Early childhood is both familiar and mysterious. Everyone was a baby once, and most adults have spent plenty of time talking to small children. But we simply can't remember what it was like to be younger than five or six, and conversation between an adult and a pre-school child is far from a dialogue between equals.
Our mental development is, Gopnik argues, more like a metamorphosis than an incremental process of growth, so we butterflies can boast precious little understanding of the caterpillars in our strollers.
To see what is really happening in their heads, we need grown-up science, in the form of cunningly designed and rigorously executed experiments -- supplemented, where possible, with brain scans.
Thanks to such work, it seems we can now get over some of the false or misleading ideas about childhood inherited from Sigmund Freud and Jean Piaget, the pioneer of developmental psychology.
They maintained, for example, that small children cannot discriminate between truth and fiction -- a verdict with which it is all too easy to concur when you have just been informed by a pint-size superhero in a cape that there is a fire-breathing dinosaur in the laundry basket. But it turns out that even two- and three-year-olds are very good at telling pretence from reality.

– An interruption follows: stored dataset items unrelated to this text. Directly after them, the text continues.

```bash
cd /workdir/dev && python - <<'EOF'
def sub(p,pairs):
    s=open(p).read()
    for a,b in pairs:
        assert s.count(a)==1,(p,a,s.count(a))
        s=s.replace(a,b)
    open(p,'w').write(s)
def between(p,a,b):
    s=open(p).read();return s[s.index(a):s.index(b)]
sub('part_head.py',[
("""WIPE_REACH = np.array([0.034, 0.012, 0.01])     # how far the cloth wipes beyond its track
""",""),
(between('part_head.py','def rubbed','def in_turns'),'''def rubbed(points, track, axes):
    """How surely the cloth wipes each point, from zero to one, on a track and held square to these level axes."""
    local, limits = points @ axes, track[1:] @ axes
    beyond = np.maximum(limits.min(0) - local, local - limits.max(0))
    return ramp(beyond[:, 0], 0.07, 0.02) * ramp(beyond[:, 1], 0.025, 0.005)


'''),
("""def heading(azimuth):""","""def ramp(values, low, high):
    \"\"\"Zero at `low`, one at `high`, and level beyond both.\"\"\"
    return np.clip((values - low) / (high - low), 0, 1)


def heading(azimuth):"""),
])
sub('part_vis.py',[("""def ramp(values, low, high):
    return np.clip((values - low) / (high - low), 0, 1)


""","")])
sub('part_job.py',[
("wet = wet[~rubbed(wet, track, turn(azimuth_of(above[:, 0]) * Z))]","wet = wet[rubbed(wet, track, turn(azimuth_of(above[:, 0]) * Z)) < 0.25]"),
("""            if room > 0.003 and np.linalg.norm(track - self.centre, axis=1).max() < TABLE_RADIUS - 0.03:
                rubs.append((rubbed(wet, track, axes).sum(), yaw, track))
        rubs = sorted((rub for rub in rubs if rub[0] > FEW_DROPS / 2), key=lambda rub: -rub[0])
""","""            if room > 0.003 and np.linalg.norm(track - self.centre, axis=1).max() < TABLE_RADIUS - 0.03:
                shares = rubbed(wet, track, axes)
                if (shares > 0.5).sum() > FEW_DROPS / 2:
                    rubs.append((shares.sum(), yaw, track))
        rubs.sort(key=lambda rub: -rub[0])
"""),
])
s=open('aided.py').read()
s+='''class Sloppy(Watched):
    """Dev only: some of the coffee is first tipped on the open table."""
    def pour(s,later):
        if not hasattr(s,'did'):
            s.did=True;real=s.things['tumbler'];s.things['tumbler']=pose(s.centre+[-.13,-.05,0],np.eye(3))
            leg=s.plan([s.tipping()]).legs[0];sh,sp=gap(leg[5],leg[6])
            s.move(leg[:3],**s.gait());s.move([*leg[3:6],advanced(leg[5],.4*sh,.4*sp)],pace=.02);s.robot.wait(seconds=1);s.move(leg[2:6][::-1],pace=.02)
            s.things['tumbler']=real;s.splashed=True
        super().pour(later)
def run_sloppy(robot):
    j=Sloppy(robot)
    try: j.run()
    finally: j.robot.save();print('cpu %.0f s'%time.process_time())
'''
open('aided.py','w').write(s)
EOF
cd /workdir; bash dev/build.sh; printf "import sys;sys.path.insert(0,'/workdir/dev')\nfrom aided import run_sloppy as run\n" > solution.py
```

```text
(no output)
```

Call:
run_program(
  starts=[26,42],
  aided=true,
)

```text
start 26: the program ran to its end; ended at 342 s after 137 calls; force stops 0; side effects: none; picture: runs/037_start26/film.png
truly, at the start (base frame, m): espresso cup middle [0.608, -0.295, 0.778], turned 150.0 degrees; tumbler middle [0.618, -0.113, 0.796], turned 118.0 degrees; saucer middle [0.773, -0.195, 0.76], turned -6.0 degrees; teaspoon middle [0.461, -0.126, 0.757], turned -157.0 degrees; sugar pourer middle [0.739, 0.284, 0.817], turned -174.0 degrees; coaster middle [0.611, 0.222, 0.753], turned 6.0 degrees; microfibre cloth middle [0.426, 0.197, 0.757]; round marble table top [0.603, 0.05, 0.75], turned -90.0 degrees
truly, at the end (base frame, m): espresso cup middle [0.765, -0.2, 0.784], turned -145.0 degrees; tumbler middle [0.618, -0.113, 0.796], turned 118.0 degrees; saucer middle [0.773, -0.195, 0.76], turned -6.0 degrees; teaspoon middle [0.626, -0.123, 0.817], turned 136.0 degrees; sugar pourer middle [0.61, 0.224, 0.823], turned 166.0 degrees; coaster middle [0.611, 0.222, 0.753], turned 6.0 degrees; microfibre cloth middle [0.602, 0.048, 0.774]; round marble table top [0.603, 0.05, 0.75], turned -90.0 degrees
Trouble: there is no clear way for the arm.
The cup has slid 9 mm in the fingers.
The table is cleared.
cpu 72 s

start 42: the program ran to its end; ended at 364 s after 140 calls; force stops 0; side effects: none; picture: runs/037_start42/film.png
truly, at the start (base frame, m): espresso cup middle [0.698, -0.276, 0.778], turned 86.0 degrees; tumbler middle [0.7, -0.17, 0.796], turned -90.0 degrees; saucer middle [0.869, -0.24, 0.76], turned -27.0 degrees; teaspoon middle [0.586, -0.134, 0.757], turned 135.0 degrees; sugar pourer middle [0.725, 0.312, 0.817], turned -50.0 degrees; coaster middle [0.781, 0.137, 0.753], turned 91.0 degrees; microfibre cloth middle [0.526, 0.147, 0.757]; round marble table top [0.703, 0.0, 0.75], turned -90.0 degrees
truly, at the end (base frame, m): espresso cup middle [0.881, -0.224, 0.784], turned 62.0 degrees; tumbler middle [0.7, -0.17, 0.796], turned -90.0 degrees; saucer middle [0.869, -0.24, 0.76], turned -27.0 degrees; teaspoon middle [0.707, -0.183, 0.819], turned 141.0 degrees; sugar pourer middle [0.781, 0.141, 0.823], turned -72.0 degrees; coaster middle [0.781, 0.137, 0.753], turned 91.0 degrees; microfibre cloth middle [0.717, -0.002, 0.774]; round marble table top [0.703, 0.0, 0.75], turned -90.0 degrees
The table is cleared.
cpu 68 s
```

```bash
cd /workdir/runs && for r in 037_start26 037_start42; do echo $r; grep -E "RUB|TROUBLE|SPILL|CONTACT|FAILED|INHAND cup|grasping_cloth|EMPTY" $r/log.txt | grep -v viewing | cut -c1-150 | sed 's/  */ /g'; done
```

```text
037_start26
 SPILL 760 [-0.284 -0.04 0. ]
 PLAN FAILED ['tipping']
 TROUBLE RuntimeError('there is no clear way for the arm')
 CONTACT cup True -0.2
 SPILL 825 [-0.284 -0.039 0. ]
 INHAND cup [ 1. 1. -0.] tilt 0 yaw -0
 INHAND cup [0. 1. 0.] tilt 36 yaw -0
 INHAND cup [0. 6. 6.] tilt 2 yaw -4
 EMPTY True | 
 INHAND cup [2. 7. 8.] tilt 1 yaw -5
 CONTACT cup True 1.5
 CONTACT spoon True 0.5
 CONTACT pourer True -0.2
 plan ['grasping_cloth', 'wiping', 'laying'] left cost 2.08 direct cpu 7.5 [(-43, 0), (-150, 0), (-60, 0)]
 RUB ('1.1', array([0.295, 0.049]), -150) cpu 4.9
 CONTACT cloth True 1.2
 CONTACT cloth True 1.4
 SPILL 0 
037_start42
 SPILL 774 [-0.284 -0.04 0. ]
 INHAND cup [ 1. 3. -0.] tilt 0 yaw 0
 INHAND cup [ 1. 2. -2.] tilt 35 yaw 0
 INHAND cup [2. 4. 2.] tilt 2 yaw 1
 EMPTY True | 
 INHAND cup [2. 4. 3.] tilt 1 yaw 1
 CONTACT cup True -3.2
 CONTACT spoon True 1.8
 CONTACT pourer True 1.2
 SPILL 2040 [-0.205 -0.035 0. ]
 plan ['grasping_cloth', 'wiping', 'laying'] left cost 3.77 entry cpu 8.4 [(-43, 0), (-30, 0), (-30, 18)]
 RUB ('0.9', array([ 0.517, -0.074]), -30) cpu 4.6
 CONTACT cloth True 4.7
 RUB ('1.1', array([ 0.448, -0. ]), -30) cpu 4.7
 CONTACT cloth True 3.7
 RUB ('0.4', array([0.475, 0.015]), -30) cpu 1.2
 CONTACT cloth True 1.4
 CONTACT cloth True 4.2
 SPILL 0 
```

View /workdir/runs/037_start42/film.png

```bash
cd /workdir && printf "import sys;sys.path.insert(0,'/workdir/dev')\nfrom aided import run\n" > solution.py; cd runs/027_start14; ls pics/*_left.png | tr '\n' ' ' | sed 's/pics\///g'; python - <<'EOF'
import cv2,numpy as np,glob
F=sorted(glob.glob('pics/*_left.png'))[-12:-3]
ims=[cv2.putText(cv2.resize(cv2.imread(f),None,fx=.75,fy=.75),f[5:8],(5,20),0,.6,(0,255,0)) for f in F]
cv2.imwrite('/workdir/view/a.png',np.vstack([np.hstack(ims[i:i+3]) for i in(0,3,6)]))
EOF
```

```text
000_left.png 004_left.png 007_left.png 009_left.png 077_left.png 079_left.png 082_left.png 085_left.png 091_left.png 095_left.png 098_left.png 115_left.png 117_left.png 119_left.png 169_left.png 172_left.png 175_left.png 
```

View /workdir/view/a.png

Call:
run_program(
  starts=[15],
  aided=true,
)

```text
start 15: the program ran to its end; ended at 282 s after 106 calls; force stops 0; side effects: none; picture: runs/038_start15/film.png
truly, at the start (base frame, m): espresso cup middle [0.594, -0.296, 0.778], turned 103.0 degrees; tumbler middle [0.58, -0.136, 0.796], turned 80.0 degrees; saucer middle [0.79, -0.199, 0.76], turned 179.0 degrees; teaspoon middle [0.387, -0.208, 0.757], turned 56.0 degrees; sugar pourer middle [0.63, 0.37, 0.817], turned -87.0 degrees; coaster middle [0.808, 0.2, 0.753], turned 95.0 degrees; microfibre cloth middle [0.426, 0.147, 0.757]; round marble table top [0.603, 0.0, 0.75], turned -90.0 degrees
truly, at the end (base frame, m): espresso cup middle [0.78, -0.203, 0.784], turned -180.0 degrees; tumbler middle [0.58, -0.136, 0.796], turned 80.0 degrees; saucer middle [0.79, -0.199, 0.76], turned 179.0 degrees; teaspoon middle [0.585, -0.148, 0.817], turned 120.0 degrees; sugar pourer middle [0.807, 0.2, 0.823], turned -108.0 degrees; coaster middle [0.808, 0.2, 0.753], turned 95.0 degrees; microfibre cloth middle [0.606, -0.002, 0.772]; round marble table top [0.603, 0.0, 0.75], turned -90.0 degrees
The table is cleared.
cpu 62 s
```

The experiments described by Gopnik are pretty convincing on this point (though here and elsewhere in her book it would have been interesting to hear more about how exactly Freud and Piaget managed to go so wrong).
When children are playing, they know they are just playing. Yet play is a very serious business, as Montaigne recognized: without the luxury of a uniquely long period of dependence on adults, in which we can afford to explore the world with unfettered imaginations, we would never learn how to be the most knowledgeable and powerful creatures on the planet.
A recurring theme of Gopnik's is the idea that playful immersion in freely conjured hypothetical worlds is what teaches us to make sense of the real one.
She describes, for instance, how small children's grasp of "counterfactual" situations enables them to calculate the probabilities of alternative courses of action.
She also discusses the invisible friends -- most often found in the imaginations of children between the ages of two and six -- who seem to help youngsters learn how to interpret the actions of others. Children who have imaginary friends tend to be better at predicting the thoughts and feelings of actual people. Autistic children almost never create imaginary friends or engage in any kind of pretend play.
It used to be held that small children are not only irrational but also immoral and egotistical.
Again, we may have been doing them an injustice. The notion that moral ideas develop only in adolescence -- as Piaget, for one, claimed -- appears to be wrong.
Even children as young as two can grasp the difference between moral rules, which are intended to avoid harm ("Don't hurt other kids"), and merely convenient regulations ("Take off your dirty shoes at the door").
Tellingly, small children recognize that it would not be OK to hurt another child even if a teacher said it was.
This does not, of course, prevent the little devils from lashing out on occasion, but such bad behavior seems to be a matter of undeveloped self-control rather than a psychopathic lack of moral concepts.
In the 1980s and 1990s, Gareth Matthews, a professor of philosophy at the University of Massachusetts, made a strong case for regarding young children as natural-born philosophers.
Gopnik's surprising claim about the importance of children to philosophy is not that they ask the same questions as grown-up professors, but that thinking about children can somehow provide the answers the professors want.